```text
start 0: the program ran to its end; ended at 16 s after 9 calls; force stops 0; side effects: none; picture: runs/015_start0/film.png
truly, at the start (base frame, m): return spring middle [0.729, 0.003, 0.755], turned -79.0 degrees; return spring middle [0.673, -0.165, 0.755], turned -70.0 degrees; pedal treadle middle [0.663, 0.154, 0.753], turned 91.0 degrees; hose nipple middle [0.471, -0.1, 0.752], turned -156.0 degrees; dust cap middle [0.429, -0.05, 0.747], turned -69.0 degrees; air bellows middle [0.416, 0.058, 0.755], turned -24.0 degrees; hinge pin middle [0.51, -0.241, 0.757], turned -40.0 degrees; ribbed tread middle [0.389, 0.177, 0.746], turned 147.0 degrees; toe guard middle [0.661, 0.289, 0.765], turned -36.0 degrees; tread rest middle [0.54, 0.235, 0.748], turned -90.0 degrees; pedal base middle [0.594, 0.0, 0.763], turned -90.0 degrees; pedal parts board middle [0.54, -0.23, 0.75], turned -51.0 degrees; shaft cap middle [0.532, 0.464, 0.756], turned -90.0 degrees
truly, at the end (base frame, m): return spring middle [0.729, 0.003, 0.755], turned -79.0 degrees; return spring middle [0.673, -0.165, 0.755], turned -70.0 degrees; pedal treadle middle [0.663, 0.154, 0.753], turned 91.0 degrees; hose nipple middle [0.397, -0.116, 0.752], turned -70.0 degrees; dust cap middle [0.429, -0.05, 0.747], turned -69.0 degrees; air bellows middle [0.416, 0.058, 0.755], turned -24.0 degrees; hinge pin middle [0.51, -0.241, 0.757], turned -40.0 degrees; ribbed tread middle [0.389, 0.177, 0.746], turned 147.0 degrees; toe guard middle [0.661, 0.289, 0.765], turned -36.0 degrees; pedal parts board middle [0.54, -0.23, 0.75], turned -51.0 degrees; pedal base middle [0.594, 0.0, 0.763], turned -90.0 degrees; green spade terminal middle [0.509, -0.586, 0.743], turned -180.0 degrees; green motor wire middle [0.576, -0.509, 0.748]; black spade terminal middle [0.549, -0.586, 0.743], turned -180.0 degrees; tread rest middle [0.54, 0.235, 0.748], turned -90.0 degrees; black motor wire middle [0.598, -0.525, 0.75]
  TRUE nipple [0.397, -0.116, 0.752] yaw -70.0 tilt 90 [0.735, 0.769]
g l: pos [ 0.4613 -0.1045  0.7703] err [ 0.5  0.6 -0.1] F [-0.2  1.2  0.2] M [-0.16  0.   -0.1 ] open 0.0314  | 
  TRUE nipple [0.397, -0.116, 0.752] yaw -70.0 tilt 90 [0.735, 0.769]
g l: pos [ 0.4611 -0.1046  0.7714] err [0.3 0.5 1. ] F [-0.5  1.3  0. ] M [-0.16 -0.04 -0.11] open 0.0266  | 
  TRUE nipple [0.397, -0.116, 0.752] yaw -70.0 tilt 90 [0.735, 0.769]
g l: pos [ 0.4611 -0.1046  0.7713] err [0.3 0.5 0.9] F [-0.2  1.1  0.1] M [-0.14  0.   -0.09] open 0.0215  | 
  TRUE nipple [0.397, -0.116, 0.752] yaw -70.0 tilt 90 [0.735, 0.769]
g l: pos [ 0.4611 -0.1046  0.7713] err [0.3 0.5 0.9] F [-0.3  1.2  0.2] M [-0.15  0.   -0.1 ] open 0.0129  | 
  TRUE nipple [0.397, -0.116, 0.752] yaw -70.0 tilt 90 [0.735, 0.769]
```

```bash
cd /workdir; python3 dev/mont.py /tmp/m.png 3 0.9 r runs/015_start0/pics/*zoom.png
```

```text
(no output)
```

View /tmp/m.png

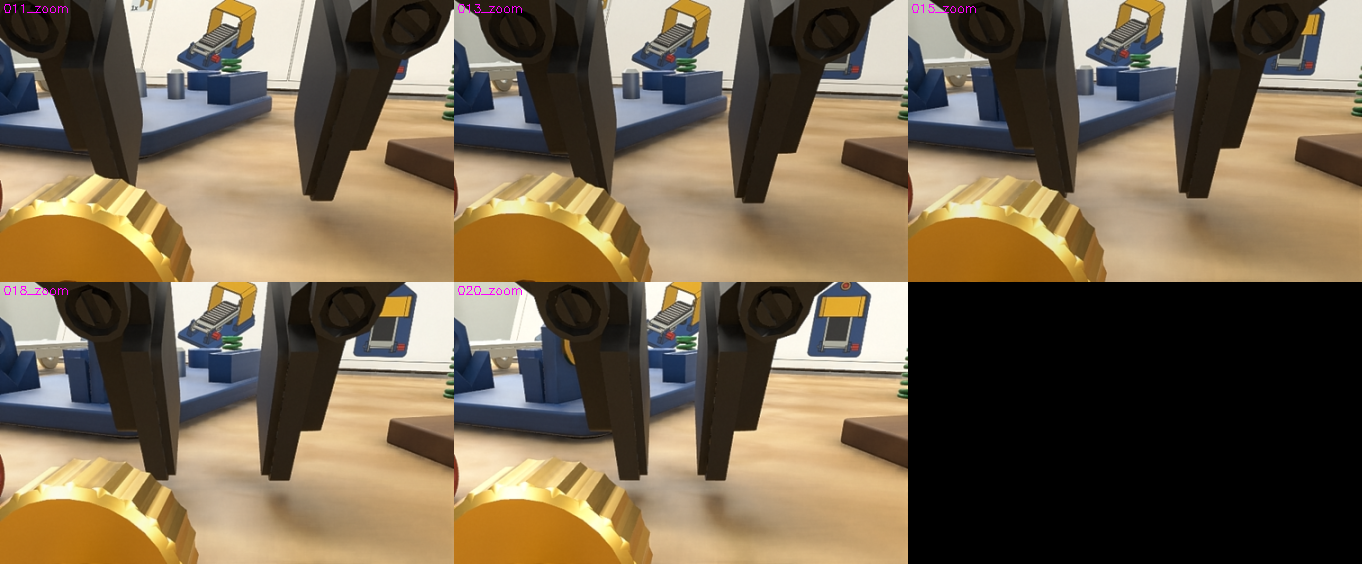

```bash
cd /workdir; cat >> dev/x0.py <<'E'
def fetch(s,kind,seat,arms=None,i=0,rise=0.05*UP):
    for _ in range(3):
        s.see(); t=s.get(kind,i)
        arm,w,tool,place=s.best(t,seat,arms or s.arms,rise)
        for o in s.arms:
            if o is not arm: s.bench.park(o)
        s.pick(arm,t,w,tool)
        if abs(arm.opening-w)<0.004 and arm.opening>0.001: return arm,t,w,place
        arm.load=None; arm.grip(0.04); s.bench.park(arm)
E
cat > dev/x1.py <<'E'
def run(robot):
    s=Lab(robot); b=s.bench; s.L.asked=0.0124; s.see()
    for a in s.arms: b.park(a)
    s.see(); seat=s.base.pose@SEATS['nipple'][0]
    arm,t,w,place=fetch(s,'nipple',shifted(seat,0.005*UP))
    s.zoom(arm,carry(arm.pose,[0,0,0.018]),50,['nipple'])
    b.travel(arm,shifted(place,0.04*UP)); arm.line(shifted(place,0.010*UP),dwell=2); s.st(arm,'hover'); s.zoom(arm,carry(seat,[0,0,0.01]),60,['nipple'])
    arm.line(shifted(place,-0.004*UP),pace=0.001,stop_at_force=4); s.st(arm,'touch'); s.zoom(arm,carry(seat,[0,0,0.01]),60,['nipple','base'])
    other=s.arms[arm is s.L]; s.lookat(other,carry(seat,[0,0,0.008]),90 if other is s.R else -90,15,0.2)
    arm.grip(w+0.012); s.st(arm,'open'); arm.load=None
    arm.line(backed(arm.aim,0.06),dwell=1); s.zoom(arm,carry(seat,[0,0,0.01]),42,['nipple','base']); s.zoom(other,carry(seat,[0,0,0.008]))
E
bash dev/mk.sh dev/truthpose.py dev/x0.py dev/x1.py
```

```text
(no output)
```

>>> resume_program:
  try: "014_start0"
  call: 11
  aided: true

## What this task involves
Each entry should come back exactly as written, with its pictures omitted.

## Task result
```text
start 0: the program ran to its end; ended at 16 s after 9 calls; force stops 0; side effects: none; picture: runs/015_start0/film.png
truly, at the start (base frame, m): return spring middle [0.729, 0.003, 0.755], turned -79.0 degrees; return spring middle [0.673, -0.165, 0.755], turned -70.0 degrees; pedal treadle middle [0.663, 0.154, 0.753], turned 91.0 degrees; hose nipple middle [0.471, -0.1, 0.752], turned -156.0 degrees; dust cap middle [0.429, -0.05, 0.747], turned -69.0 degrees; air bellows middle [0.416, 0.058, 0.755], turned -24.0 degrees; hinge pin middle [0.51, -0.241, 0.757], turned -40.0 degrees; ribbed tread middle [0.389, 0.177, 0.746], turned 147.0 degrees; toe guard middle [0.661, 0.289, 0.765], turned -36.0 degrees; tread rest middle [0.54, 0.235, 0.748], turned -90.0 degrees; pedal base middle [0.594, 0.0, 0.763], turned -90.0 degrees; pedal parts board middle [0.54, -0.23, 0.75], turned -51.0 degrees; shaft cap middle [0.532, 0.464, 0.756], turned -90.0 degrees
truly, at the end (base frame, m): return spring middle [0.729, 0.003, 0.755], turned -79.0 degrees; return spring middle [0.673, -0.165, 0.755], turned -70.0 degrees; pedal treadle middle [0.663, 0.154, 0.753], turned 91.0 degrees; hose nipple middle [0.397, -0.116, 0.752], turned -70.0 degrees; dust cap middle [0.429, -0.05, 0.747], turned -69.0 degrees; air bellows middle [0.416, 0.058, 0.755], turned -24.0 degrees; hinge pin middle [0.51, -0.241, 0.757], turned -40.0 degrees; ribbed tread middle [0.389, 0.177, 0.746], turned 147.0 degrees; toe guard middle [0.661, 0.289, 0.765], turned -36.0 degrees; pedal parts board middle [0.54, -0.23, 0.75], turned -51.0 degrees; pedal base middle [0.594, 0.0, 0.763], turned -90.0 degrees; green spade terminal middle [0.509, -0.586, 0.743], turned -180.0 degrees; green motor wire middle [0.576, -0.509, 0.748]; black spade terminal middle [0.549, -0.586, 0.743], turned -180.0 degrees; tread rest middle [0.54, 0.235, 0.748], turned -90.0 degrees; black motor wire middle [0.598, -0.525, 0.75]
  TRUE nipple [0.397, -0.116, 0.752] yaw -70.0 tilt 90 [0.735, 0.769]
g l: pos [ 0.4613 -0.1045  0.7703] err [ 0.5  0.6 -0.1] F [-0.2  1.2  0.2] M [-0.16  0.   -0.1 ] open 0.0314  | 
  TRUE nipple [0.397, -0.116, 0.752] yaw -70.0 tilt 90 [0.735, 0.769]
g l: pos [ 0.4611 -0.1046  0.7714] err [0.3 0.5 1. ] F [-0.5  1.3  0. ] M [-0.16 -0.04 -0.11] open 0.0266  | 
  TRUE nipple [0.397, -0.116, 0.752] yaw -70.0 tilt 90 [0.735, 0.769]
g l: pos [ 0.4611 -0.1046  0.7713] err [0.3 0.5 0.9] F [-0.2  1.1  0.1] M [-0.14  0.   -0.09] open 0.0215  | 
  TRUE nipple [0.397, -0.116, 0.752] yaw -70.0 tilt 90 [0.735, 0.769]
g l: pos [ 0.4611 -0.1046  0.7713] err [0.3 0.5 0.9] F [-0.3  1.2  0.2] M [-0.15  0.   -0.1 ] open 0.0129  | 
  TRUE nipple [0.397, -0.116, 0.752] yaw -70.0 tilt 90 [0.735, 0.769]
```

```bash
cd /workdir; python3 dev/mont.py /tmp/m.png 3 0.9 r runs/015_start0/pics/*zoom.png
```

```text
(no output)
```

View /tmp/m.png


```bash
cd /workdir; cat >> dev/x0.py <<'E'
def fetch(s,kind,seat,arms=None,i=0,rise=0.05*UP):
    for _ in range(3):
        s.see(); t=s.get(kind,i)
        arm,w,tool,place=s.best(t,seat,arms or s.arms,rise)
        for o in s.arms:
            if o is not arm: s.bench.park(o)
        s.pick(arm,t,w,tool)
        if abs(arm.opening-w)<0.004 and arm.opening>0.001: return arm,t,w,place
        arm.load=None; arm.grip(0.04); s.bench.park(arm)
E
cat > dev/x1.py <<'E'
def run(robot):
    s=Lab(robot); b=s.bench; s.L.asked=0.0124; s.see()
    for a in s.arms: b.park(a)
    s.see(); seat=s.base.pose@SEATS['nipple'][0]
    arm,t,w,place=fetch(s,'nipple',shifted(seat,0.005*UP))
    s.zoom(arm,carry(arm.pose,[0,0,0.018]),50,['nipple'])
    b.travel(arm,shifted(place,0.04*UP)); arm.line(shifted(place,0.010*UP),dwell=2); s.st(arm,'hover'); s.zoom(arm,carry(seat,[0,0,0.01]),60,['nipple'])
    arm.line(shifted(place,-0.004*UP),pace=0.001,stop_at_force=4); s.st(arm,'touch'); s.zoom(arm,carry(seat,[0,0,0.01]),60,['nipple','base'])
    other=s.arms[arm is s.L]; s.lookat(other,carry(seat,[0,0,0.008]),90 if other is s.R else -90,15,0.2)
    arm.grip(w+0.012); s.st(arm,'open'); arm.load=None
    arm.line(backed(arm.aim,0.06),dwell=1); s.zoom(arm,carry(seat,[0,0,0.01]),42,['nipple','base']); s.zoom(other,carry(seat,[0,0,0.008]))
E
bash dev/mk.sh dev/truthpose.py dev/x0.py dev/x1.py
```

```text
(no output)
```

>>> resume_program:
  try: "014_start0"
  call: 11
  aided: true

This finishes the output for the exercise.